Я сел в такси и попросил отвезти меня в Желязову Волю. Водитель попросил уточнить адрес.
— В усадьбу… — ответил я.
В его глазах мелькнуло удивление, но он не задавал больше вопросов и тронулся с места. В Польше любой таксист знает, что такое усадьба в Желязовой Воле.
Несмотря на ясную и теплую весеннюю погоду, ворота были закрыты. В пасхальный понедельник поляки после утренней службы возвращаются домой к праздничному столу, а потом отправляются в гости к родственникам и друзьям, где снова садятся за стол.

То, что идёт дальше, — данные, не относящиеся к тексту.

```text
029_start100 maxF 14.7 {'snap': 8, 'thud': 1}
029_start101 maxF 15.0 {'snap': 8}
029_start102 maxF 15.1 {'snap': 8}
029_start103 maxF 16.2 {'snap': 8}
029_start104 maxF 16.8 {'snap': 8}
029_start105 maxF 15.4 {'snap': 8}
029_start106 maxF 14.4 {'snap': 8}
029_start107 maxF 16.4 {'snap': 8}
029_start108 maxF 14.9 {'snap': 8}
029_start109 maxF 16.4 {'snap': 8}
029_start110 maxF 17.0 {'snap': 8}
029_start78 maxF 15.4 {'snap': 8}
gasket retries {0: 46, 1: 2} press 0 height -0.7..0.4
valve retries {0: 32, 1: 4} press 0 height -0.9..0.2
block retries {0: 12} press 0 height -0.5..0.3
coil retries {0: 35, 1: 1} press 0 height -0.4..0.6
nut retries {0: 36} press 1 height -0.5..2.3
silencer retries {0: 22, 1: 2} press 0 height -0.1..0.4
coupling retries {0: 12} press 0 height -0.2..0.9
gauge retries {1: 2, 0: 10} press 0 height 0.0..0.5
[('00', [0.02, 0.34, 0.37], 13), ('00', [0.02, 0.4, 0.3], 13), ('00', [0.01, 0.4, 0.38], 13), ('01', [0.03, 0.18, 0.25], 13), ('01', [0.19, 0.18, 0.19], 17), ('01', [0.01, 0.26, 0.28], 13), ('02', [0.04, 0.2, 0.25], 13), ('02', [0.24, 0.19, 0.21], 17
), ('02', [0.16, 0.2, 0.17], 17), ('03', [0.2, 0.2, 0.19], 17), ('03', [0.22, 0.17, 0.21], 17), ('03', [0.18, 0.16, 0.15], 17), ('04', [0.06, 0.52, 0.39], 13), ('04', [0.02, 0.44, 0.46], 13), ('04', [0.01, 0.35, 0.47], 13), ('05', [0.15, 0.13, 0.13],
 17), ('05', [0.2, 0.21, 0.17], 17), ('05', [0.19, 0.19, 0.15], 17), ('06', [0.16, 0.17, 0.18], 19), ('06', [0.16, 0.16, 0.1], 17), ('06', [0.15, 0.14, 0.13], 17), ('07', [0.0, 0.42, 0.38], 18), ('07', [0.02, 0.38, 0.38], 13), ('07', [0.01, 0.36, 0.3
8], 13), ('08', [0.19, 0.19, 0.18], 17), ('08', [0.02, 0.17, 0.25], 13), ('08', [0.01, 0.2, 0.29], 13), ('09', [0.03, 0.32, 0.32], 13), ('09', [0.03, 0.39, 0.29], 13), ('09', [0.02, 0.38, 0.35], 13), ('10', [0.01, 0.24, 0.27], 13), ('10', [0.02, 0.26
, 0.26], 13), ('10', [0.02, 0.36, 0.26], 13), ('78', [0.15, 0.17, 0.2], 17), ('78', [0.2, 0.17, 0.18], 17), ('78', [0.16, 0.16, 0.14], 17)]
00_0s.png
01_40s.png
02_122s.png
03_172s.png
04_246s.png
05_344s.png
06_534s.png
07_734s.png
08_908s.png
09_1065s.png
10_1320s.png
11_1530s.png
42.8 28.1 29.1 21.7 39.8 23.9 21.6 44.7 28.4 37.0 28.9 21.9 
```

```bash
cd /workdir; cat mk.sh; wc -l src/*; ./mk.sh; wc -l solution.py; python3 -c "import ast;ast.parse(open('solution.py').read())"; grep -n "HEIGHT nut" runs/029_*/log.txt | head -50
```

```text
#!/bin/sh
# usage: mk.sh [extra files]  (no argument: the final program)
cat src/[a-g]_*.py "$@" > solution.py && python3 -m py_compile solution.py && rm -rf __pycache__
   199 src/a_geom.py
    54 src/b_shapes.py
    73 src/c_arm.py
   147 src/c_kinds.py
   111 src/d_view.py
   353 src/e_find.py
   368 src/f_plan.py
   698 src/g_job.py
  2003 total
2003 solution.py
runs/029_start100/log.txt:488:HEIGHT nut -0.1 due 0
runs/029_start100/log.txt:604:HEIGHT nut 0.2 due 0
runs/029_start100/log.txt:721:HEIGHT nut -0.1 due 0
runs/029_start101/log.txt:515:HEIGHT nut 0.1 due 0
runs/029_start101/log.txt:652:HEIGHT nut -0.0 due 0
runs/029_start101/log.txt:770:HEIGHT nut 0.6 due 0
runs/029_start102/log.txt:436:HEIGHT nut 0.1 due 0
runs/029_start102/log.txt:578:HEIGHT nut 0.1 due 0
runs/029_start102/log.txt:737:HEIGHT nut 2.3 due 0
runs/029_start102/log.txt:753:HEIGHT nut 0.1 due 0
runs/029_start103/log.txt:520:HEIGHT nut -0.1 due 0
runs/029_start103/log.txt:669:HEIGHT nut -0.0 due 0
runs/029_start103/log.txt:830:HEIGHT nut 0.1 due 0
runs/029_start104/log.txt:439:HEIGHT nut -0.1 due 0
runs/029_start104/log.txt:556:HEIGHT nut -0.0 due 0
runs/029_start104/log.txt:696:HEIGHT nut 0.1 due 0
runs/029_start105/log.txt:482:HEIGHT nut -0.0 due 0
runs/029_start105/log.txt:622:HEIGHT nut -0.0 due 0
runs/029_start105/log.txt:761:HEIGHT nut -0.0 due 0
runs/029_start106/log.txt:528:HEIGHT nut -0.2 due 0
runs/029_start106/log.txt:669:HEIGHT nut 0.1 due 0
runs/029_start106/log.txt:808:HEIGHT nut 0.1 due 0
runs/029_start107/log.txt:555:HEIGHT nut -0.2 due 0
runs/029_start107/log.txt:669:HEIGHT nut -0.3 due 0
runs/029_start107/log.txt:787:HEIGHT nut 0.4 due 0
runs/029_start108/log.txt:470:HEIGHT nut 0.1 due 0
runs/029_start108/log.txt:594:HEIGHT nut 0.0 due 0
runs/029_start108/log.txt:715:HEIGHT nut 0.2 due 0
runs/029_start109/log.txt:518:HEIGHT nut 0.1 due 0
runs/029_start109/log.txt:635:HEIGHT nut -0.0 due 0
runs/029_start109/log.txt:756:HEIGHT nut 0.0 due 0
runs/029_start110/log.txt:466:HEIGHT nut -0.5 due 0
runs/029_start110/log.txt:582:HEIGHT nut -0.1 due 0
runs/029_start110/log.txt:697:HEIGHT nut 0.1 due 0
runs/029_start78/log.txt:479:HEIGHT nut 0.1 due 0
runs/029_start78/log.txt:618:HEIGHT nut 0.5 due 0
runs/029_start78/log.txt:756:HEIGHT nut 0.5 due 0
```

Руководству музея-усадьбы в Желязовой Воле известно, что в пасхальный понедельник на Шопене не заработаешь даже в Польше.
Зато в этот день здесь на редкость безлюдно. И тихо. Тишина не казалась мне парадоксальной: в отличие от многих, я замечал, как много ее в музыке Шопена. А композиторов, способных передать магию тишины, по пальцам перечесть. Я писал об этом в своей дипломной работе. Приезжал из Варшавы последним автобусом, поздней ночью добирался до усадьбы, садился на траву у закрытых ворот и при свете фонаря писал об экспрессии тишины в музыке Фредерика Шопена. А первым утренним автобусом возвращался домой и садился за рояль, пытаясь воспроизвести эту тишину. И каждый раз испытывал горькое разочарование. Это как в анекдоте про одержимого астронома, который, погуливаясь по пляжу с группой слепцов, описывал им закат такими словами: «Солнце — это звезда средней величины, которая вырабатывает энергию путем термоядерного синтеза гелия из водорода….». Теперь я понимаю, что если бы признал невозможность описать словами красоту, моя жизнь сложилась бы иначе. Но я долго не отдавал себе отчет в том, что мне следует отказаться от несбыточной мечты, преодолеть зависть и ревность и избавиться от лишних амбиций. Мне хотелось ходить по саду, не замечая сломанной скрипучей калитки, и восхищаться цветником, а выходило, что хоть я и замечал красоту цветов, гораздо больше меня волновала сломанная калитка.